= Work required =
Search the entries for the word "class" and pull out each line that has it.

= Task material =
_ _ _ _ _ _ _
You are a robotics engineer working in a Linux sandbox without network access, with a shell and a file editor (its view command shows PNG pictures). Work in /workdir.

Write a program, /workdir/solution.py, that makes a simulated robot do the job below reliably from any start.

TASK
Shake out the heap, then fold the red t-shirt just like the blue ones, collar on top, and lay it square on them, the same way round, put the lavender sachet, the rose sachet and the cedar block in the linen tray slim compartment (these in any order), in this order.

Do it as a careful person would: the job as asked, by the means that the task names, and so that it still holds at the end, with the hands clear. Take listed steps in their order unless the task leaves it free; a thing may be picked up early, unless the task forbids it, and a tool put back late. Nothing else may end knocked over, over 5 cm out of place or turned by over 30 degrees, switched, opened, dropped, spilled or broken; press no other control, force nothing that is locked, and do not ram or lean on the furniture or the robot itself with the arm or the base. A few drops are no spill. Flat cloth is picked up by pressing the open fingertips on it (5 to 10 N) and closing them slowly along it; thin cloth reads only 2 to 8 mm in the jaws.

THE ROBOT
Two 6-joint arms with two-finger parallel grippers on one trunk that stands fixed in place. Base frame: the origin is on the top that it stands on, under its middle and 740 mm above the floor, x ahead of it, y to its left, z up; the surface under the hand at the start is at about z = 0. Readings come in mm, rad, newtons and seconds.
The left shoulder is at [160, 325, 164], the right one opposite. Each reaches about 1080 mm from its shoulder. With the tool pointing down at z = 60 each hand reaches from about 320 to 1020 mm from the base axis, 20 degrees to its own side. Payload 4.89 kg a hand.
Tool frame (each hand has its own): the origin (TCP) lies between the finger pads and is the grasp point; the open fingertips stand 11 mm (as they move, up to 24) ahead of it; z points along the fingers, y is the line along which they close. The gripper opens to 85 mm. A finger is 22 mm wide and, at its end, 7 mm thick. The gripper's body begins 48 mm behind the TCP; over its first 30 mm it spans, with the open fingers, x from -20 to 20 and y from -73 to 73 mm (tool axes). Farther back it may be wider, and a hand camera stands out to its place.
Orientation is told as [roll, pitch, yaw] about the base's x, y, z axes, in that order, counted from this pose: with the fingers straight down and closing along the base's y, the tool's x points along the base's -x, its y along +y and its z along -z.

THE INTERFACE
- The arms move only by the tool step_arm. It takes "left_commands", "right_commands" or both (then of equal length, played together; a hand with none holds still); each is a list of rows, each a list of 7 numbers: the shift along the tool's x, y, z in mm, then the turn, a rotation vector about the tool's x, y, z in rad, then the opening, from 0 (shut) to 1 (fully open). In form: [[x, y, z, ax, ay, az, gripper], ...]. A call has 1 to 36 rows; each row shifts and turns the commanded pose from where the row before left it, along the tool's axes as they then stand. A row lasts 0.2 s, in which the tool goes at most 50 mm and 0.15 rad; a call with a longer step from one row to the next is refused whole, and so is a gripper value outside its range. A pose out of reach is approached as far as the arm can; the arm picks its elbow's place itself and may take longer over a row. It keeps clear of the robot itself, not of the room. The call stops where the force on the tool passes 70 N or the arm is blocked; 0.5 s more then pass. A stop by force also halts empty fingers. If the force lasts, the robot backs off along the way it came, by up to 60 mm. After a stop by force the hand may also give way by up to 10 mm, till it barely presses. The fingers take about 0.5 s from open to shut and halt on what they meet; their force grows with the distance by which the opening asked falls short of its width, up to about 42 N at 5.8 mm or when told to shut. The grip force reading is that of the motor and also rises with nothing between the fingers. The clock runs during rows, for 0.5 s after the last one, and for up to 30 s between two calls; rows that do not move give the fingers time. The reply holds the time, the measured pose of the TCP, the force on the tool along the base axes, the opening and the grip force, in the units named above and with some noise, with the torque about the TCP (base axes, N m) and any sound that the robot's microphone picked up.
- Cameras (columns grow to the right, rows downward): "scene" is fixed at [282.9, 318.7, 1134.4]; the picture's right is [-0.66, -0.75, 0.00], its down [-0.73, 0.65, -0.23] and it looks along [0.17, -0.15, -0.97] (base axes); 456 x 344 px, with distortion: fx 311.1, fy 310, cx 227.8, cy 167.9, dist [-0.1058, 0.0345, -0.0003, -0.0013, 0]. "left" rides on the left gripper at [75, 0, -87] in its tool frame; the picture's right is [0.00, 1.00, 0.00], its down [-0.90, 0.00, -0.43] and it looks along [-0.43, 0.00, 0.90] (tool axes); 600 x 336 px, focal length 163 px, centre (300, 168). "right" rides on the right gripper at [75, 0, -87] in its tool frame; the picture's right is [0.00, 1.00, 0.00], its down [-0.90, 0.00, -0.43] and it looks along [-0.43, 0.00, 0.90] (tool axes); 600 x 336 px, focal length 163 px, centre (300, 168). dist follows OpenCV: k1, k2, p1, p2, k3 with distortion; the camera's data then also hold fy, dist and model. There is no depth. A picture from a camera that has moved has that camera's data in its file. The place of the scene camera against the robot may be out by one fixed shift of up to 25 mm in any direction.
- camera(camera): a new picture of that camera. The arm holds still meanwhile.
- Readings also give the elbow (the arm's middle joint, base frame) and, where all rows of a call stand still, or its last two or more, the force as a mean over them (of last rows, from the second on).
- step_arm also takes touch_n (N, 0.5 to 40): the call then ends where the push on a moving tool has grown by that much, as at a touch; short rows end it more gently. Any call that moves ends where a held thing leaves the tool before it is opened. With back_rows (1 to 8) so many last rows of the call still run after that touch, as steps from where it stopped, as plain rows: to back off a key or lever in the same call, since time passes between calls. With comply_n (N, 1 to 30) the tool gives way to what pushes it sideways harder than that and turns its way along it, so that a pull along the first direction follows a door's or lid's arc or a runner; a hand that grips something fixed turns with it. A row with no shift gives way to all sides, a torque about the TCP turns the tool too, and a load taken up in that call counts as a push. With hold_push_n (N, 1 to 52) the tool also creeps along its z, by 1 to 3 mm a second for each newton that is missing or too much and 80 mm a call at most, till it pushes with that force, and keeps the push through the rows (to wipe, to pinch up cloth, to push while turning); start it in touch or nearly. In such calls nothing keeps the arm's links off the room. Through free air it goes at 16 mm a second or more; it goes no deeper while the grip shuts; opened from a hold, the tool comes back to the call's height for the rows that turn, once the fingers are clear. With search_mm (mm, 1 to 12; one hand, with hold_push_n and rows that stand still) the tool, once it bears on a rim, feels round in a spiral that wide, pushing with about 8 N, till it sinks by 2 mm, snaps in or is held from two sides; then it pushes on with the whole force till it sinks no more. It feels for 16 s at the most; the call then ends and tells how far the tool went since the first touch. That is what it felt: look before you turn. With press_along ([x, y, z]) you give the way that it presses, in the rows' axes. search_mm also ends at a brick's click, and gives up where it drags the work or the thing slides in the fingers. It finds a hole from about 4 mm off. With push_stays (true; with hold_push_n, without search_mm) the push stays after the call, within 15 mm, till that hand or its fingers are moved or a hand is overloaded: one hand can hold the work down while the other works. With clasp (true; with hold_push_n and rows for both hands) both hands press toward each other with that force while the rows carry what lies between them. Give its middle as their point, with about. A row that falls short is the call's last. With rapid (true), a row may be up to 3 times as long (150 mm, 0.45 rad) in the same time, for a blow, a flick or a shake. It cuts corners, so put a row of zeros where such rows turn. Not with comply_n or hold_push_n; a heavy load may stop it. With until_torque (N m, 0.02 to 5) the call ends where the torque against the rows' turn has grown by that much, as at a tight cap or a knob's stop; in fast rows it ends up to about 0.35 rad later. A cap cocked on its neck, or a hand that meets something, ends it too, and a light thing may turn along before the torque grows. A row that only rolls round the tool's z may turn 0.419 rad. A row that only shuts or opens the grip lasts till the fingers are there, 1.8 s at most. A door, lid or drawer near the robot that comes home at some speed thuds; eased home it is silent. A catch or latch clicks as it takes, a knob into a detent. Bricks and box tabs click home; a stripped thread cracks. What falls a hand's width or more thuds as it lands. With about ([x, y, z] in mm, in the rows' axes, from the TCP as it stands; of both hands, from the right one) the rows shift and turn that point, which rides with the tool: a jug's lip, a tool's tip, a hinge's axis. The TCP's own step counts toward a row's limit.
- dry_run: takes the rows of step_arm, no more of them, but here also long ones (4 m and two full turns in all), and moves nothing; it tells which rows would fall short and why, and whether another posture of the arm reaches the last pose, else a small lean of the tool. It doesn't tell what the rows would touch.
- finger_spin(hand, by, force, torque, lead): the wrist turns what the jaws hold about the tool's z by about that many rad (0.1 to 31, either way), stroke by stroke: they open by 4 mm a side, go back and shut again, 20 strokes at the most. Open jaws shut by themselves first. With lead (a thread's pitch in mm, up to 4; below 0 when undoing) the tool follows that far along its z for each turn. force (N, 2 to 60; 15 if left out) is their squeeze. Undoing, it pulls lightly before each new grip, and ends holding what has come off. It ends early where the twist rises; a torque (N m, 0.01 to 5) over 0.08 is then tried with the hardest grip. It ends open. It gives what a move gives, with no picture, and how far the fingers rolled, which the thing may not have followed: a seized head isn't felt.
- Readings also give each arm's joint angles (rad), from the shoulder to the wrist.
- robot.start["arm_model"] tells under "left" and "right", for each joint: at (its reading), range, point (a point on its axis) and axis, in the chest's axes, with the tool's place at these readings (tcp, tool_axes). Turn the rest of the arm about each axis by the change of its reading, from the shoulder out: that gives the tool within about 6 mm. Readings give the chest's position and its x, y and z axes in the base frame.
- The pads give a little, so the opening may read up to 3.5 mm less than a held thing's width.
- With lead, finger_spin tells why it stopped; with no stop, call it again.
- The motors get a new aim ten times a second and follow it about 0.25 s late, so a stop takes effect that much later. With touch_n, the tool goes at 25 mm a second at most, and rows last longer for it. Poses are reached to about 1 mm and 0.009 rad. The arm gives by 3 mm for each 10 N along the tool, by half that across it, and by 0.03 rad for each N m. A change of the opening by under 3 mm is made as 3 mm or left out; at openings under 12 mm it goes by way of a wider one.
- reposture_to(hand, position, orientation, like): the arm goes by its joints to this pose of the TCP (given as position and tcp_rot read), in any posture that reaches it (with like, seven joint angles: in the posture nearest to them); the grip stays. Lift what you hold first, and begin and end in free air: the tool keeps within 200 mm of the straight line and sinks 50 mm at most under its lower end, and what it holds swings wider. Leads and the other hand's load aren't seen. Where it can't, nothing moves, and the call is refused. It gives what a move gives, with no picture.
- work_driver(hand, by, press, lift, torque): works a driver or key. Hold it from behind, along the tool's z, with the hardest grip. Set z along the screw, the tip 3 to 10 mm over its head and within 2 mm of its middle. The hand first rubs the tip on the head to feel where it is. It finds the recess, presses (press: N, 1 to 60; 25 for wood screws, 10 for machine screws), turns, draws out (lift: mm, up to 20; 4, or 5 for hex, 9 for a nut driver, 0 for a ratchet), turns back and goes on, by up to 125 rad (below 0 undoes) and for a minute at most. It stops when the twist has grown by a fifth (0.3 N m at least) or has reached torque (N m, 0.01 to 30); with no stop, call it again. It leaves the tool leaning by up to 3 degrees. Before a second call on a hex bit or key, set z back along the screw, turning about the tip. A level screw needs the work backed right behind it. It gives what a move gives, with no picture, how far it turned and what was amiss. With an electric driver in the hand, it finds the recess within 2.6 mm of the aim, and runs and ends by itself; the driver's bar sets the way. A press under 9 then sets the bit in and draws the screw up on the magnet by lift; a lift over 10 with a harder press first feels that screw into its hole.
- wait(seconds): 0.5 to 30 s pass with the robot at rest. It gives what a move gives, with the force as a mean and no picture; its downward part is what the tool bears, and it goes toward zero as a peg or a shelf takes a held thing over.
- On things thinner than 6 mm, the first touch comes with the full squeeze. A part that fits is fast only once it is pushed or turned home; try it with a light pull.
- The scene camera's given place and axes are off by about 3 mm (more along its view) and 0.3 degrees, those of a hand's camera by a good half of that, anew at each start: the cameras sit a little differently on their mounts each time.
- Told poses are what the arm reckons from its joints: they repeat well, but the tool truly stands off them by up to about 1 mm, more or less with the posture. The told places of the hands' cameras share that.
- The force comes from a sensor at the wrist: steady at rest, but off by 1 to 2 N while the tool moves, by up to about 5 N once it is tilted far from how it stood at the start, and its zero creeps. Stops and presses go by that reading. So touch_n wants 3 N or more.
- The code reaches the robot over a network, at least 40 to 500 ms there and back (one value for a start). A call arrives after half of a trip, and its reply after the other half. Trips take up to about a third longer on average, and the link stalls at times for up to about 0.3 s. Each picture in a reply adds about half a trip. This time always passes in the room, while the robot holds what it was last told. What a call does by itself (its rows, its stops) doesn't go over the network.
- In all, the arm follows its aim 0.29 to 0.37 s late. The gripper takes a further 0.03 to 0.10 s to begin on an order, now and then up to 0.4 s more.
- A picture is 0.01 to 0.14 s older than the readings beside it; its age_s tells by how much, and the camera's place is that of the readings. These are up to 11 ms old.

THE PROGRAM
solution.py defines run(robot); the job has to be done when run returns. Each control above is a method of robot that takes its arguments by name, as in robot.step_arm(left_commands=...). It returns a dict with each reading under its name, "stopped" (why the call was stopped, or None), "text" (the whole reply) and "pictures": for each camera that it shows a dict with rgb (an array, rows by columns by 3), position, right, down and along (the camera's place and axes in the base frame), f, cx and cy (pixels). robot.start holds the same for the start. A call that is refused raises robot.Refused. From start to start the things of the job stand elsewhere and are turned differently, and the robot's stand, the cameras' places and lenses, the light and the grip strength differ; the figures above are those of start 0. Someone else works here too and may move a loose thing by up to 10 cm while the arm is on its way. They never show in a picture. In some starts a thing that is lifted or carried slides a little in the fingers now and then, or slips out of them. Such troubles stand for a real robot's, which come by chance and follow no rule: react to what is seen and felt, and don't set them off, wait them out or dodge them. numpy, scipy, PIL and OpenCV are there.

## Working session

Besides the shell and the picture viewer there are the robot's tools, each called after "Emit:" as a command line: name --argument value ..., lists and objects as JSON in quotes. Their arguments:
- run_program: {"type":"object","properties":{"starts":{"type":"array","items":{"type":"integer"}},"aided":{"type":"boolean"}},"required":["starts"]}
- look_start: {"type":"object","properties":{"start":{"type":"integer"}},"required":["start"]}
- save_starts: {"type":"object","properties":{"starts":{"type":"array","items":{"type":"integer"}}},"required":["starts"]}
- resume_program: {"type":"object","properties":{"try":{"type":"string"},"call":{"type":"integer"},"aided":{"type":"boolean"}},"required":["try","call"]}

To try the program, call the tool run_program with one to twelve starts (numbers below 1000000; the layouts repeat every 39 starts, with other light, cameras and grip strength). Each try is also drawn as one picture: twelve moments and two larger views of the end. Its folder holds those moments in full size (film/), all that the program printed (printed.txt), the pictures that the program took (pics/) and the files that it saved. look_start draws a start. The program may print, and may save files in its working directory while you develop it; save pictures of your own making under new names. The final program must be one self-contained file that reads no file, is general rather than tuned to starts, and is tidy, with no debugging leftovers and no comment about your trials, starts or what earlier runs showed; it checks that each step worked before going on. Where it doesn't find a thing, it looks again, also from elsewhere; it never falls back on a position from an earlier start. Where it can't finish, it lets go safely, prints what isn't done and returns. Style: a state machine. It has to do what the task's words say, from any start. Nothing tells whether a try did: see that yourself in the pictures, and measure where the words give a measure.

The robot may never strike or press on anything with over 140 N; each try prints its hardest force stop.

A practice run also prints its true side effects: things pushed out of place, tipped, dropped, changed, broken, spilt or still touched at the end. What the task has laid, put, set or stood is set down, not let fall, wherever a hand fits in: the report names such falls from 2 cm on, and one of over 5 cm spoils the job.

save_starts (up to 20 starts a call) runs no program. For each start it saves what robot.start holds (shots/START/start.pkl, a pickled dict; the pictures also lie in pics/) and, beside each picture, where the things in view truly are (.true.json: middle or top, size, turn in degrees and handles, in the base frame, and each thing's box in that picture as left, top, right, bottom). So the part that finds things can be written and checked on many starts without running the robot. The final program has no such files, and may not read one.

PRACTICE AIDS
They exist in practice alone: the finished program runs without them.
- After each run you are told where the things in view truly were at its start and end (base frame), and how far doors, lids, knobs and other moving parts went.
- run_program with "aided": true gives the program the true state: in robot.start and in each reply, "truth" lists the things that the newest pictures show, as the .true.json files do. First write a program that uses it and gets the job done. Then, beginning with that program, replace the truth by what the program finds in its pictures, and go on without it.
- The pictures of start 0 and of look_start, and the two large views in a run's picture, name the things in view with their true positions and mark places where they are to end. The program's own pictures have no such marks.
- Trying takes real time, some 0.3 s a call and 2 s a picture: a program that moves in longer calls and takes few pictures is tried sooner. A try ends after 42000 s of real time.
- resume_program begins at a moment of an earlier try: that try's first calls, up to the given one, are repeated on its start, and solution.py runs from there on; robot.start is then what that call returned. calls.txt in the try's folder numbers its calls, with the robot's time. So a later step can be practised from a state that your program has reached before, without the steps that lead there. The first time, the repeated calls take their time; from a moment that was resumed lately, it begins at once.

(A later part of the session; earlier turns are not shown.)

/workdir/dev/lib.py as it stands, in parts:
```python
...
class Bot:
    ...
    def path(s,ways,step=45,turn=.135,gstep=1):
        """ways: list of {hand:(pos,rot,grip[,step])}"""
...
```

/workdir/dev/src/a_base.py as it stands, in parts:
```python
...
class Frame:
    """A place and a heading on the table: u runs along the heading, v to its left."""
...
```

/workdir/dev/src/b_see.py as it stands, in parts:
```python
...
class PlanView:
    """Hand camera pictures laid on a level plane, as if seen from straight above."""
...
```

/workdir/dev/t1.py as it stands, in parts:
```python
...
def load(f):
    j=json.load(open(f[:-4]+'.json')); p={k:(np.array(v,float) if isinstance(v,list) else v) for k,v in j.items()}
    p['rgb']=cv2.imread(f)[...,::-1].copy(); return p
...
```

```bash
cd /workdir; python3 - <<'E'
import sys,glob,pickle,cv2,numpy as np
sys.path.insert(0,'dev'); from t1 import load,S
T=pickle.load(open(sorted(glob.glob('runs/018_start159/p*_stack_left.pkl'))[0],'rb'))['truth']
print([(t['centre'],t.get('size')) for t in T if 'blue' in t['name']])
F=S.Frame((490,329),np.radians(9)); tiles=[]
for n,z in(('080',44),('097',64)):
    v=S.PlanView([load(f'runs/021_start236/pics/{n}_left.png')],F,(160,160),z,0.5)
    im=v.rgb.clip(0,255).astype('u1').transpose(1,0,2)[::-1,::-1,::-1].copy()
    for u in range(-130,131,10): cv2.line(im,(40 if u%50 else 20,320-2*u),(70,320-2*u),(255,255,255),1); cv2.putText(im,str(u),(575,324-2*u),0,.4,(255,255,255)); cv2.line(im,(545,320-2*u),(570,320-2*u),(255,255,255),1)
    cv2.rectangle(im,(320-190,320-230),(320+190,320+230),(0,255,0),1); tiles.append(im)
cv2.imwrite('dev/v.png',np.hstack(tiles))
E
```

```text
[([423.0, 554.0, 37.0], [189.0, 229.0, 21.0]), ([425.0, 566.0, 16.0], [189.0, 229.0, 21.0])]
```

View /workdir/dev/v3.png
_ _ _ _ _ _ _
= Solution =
class Bot:
class Frame:
class PlanView:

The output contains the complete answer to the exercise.